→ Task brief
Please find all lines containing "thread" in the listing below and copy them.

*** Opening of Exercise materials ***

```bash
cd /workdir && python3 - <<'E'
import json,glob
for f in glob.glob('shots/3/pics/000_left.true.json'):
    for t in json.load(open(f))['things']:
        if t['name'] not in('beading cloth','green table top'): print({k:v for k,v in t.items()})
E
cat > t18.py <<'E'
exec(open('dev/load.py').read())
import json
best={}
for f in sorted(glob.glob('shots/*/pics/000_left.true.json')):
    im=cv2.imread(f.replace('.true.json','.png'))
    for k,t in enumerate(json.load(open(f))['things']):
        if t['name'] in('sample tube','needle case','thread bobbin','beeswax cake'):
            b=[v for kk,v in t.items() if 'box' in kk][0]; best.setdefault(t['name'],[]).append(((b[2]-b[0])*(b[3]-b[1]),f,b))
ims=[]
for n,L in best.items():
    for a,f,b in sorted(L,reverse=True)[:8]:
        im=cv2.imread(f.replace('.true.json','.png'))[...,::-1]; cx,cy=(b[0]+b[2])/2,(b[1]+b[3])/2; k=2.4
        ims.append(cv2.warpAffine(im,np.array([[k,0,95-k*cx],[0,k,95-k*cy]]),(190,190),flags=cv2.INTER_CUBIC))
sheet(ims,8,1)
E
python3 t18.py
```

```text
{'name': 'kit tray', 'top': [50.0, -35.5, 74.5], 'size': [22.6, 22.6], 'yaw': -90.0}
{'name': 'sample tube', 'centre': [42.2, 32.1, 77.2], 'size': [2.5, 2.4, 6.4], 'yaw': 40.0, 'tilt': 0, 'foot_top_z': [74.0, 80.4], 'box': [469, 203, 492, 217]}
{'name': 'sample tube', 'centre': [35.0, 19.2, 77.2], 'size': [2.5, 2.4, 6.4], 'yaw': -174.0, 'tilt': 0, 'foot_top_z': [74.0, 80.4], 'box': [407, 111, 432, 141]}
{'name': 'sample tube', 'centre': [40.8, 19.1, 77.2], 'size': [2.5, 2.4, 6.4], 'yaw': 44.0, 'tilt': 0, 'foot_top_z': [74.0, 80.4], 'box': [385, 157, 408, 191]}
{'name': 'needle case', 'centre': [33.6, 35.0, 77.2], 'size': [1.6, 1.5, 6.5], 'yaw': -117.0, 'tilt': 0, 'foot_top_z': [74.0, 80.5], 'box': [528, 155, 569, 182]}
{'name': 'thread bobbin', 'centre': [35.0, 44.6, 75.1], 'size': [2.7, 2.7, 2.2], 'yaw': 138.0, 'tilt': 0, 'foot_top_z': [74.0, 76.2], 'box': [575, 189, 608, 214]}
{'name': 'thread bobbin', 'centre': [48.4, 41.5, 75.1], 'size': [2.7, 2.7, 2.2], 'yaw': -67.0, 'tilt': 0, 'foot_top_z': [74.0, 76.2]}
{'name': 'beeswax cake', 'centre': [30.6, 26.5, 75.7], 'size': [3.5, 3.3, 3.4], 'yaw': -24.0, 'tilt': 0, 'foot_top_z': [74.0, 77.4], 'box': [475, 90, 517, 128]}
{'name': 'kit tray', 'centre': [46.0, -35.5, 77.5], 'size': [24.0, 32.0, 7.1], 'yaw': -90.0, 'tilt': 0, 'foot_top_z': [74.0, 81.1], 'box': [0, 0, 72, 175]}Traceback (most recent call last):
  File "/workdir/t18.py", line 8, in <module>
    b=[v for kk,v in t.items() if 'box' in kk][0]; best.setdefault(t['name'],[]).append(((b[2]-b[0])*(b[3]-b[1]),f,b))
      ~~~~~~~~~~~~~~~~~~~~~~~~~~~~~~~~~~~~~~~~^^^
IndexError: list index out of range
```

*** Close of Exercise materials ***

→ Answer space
        if t['name'] in('sample tube','needle case','thread bobbin','beeswax cake'):
{'name': 'thread bobbin', 'centre': [35.0, 44.6, 75.1], 'size': [2.7, 2.7, 2.2], 'yaw': 138.0, 'tilt': 0, 'foot_top_z': [74.0, 76.2], 'box': [575, 189, 608, 214]}
{'name': 'thread bobbin', 'centre': [48.4, 41.5, 75.1], 'size': [2.7, 2.7, 2.2], 'yaw': -67.0, 'tilt': 0, 'foot_top_z': [74.0, 76.2]}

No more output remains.